‘Master Gardener’ takes the ‘Man in a Room’ genre to new heights

Paul Schrader’s thriller is screening at the Houses now – here, Hanna Flint explains why it’s a must-see
Saturday 20 May 2023. By Hanna Flint
The very first shot in Master Gardener is of Joel Edgerton’s Narvel Roth sitting in the corner of his small cabin, at a sparse desk, writing in his journal under the light of a simple desk lamp. In a low, drawling voiceover, we hear the notes about botany that Roth is committing to the page in meticulous detail while the camera circles him. It’s a scene that raises a smile, because it’s one we’ve long become accustomed to when settling into a Paul Schrader joint. For this is not just an easy introduction to our eponymous man in a room – it’s a signature.
Since writing the era-defining screenplay for Martin Scorsese’s Taxi Driver, the ‘Man in a Room’ has become ubiquitous with the American film critic-turned-filmmaker. There’s certainly echoes of Travis Bickle in Edgerton’s horticulturalist. Roth is a lonely insomniac with a traumatic past of violence who also becomes protective of a younger female character in danger (Maya, played by Black Adam’s Quintessa Swindell). He also likes to observe himself in a mirror and, just with Travis, you find yourself empathising with this alienated man, despite his ghastly actions. I’m not going to spoil the horrific thing we discover about Roth, but you might, like me, guess exactly the type of person he was the minute you see Edgerton’s short on the sides and long on the top hairdo. Yet, this gardener is a product of today, not 46 years ago. He’s a prime example of Schrader’s commitment to the evolution of his antihero protagonists ever since his raging, paranoid OG first hit the screen.
‘The character has gotten older as I’ve gotten older,’ Schrader once said of his men in a room in 1992. ‘When he was in his twenties he was angry. When he was in his thirties he was narcissistic. And now he’s 40 and he’s anxious. I think that the times have changed similarly.’
Richard Gere’s Julian Kay in American Gigolo is the narcissist the filmmaker is describing. Where Taxi Driver grapples with the gritty post-Vietnam War hangover in American society, Gigolo reflects the burgeoning era of excess and materialism of the 1980s. Kay has to look and dress the part of being a high-class escort, and Schrader sharpens that turn away from Taxi Driver by serving up a lonely protagonist whose life is steeped in sex while Travis’s life is absent of it. But Kay’s acts of service are for the people paying him. He gives and doesn’t receive, which is a power dynamic Schrader revisits in Master Gardener through Roth’s wealthy, old world boss and patron Norma Haverhill, played with crisp theatricality by Sigourney Weaver.

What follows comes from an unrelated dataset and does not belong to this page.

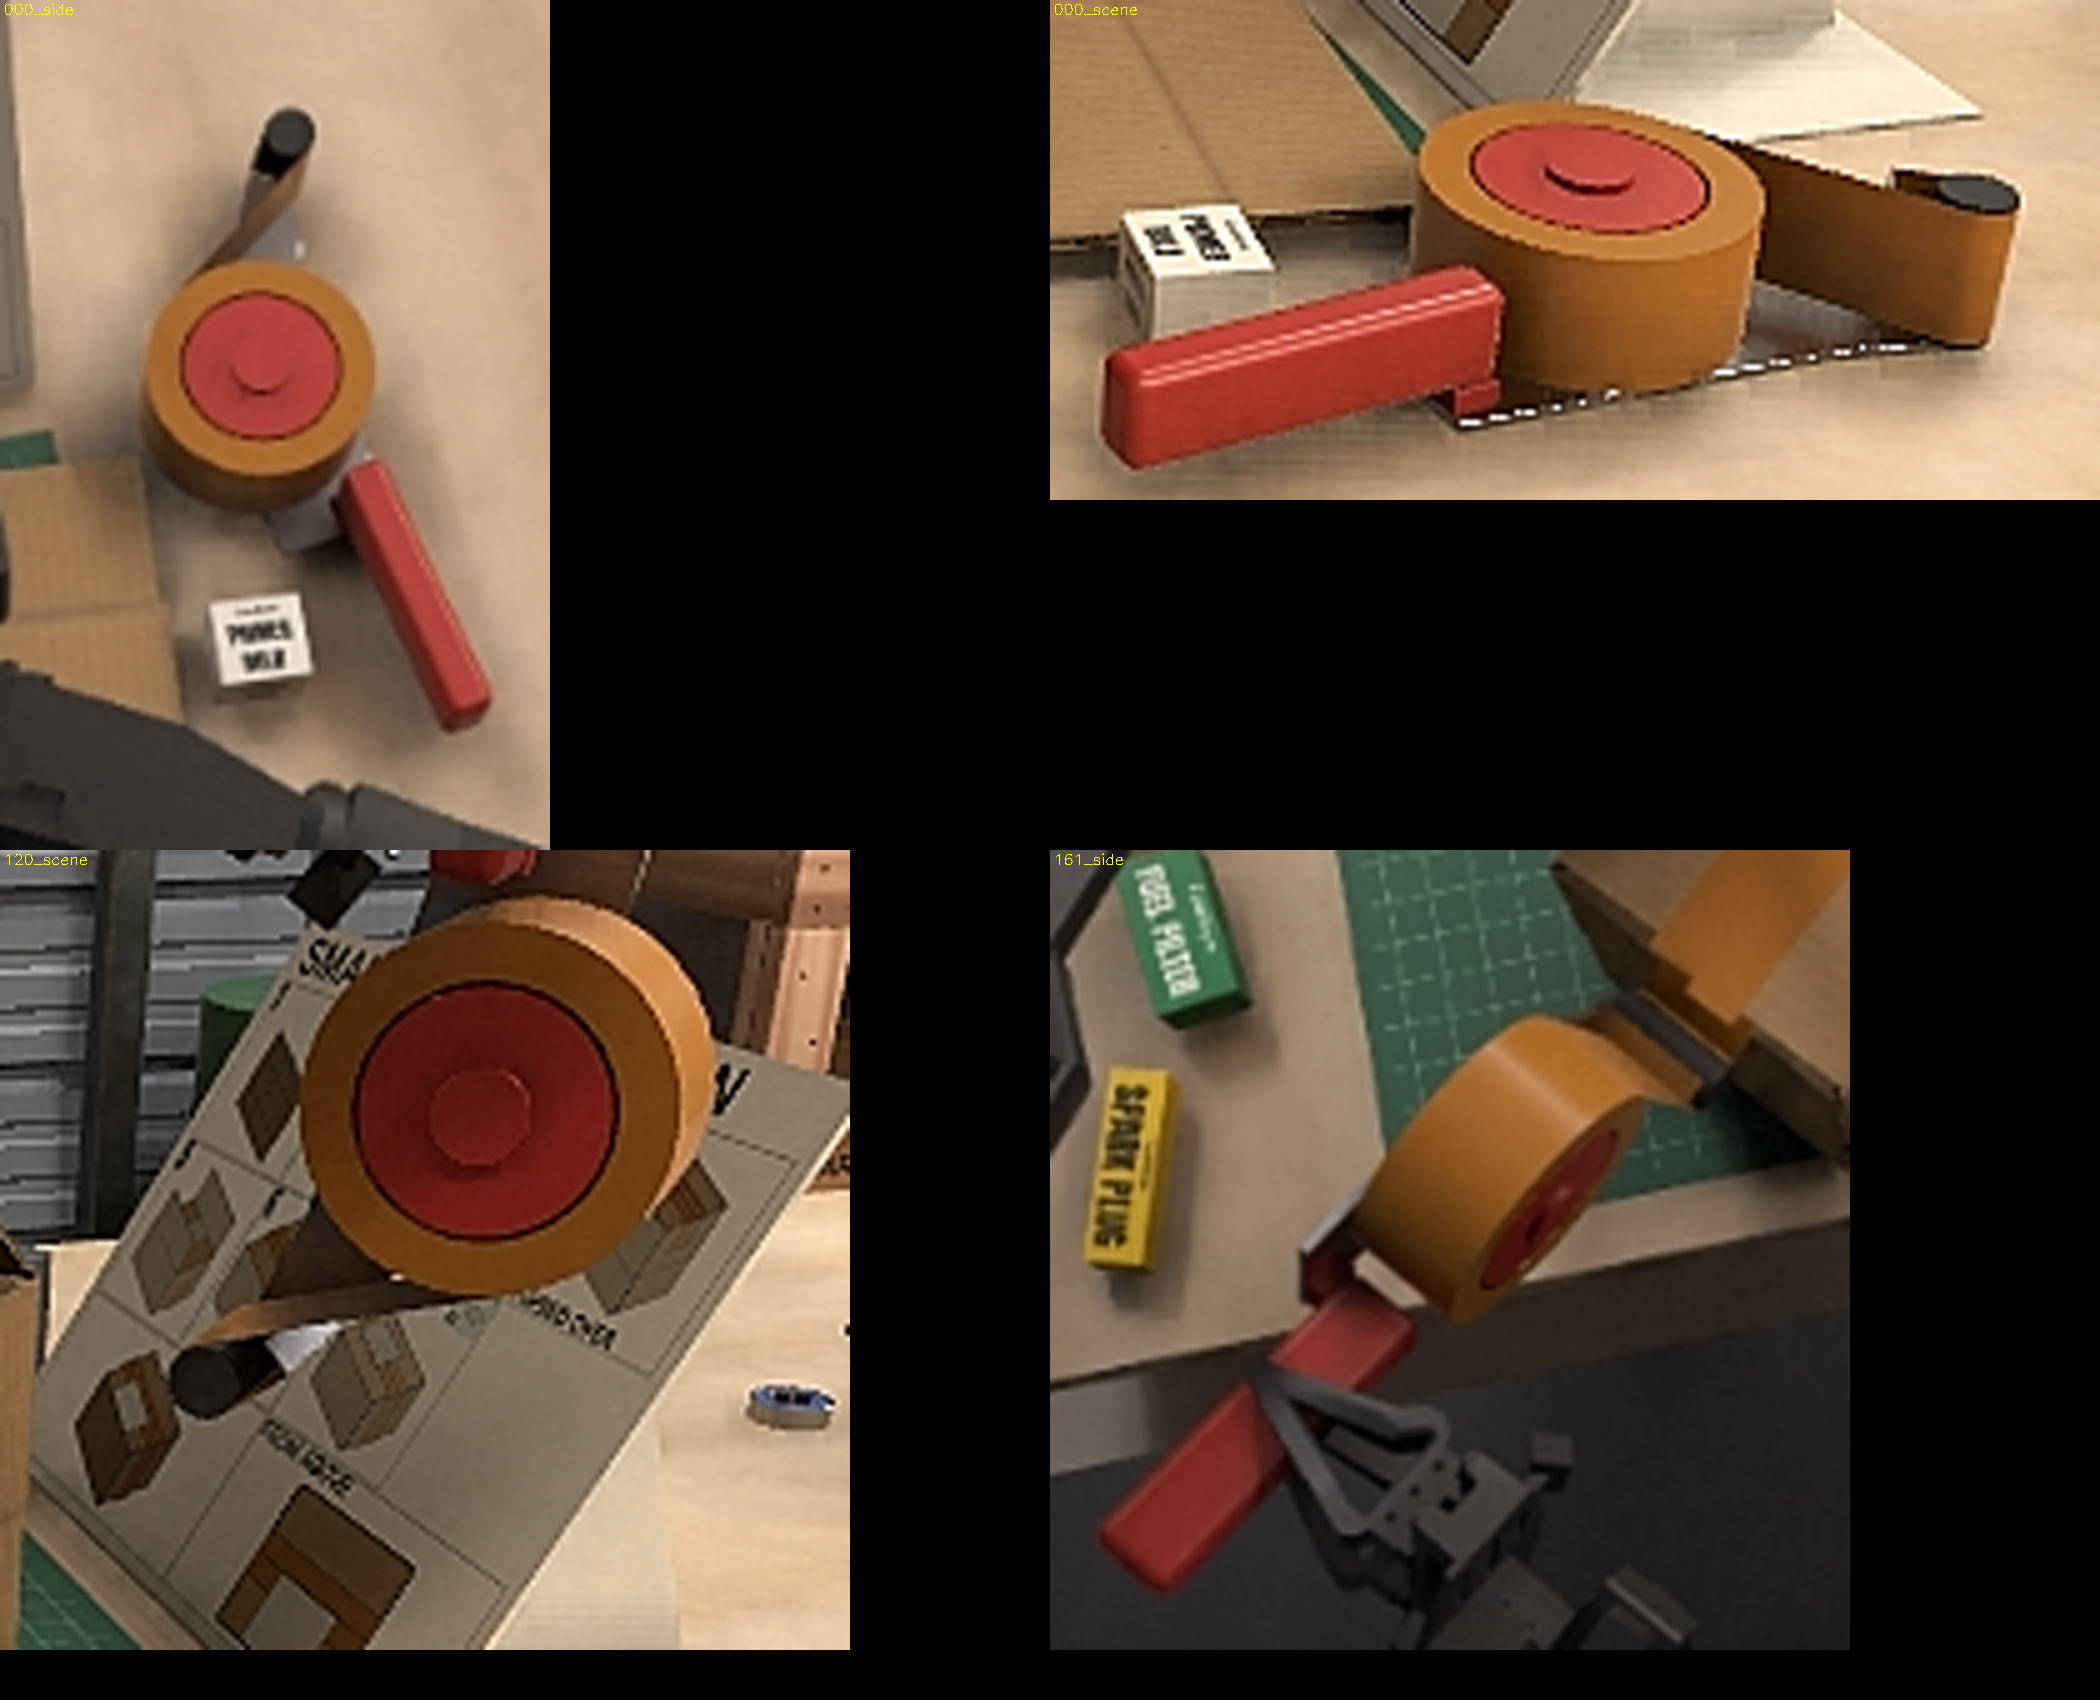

In 1992, Willem Dafoe became the next man in the room to offer a service. In Light Sleeper’s case, his John LeTour is a recovering addict delivering drugs on behalf of Susan Sarandon’s wealthy supplier. He’s entered his mid-life crisis phase, he can’t sleep, and as the late Roger Ebert summarised in his review, ‘the party has been over for a long time, and these old druggies, now approaching middle age, have been left behind.’ LeTour is too old for this shit, but how does one start anew and redeem themselves when this past still has a stranglehold? Light Sleeper exhibits a weary existentialism that has grown more prominent in Schrader’s man in a room series, especially since 2018’s First Reformed.
A well-known Robert Bresson fan, the filmmaker took inspiration from Diary Of A Country Priest while writing the melancholic film about a grieving pastor going through a crisis of faith. He also drew from his own upbringing in the Calvinist church, which Ethan Hawke exemplifies as Ernst Toller, a depressive character reawakened by a challenge to his belief system. We don’t see the moment of challenge to Roth’s hateful belief system in Master Gardener, but a perspective shift is evident by the redemptive journey Schrader wants to take viewers on. His last movie, The Card Counter, similarly uses this structure with flashbacks of harrowing violence to show you just who Oscar Isaac’s dishonourably discharged soldier and gambler Will Tell used to be.
Master Gardener now completes this specific man in a room trilogy, where the guilt of these lost souls motivates their need to atone for their sins. ‘These men cannot forgive themselves, and then the redemption comes,’ said Schrader last year. At 76 years old, the filmmaker shows no signs of slowing the production of men in rooms ready to test your empathy levels. Whether he convinces you they deserve redemption, however, will never be his concern.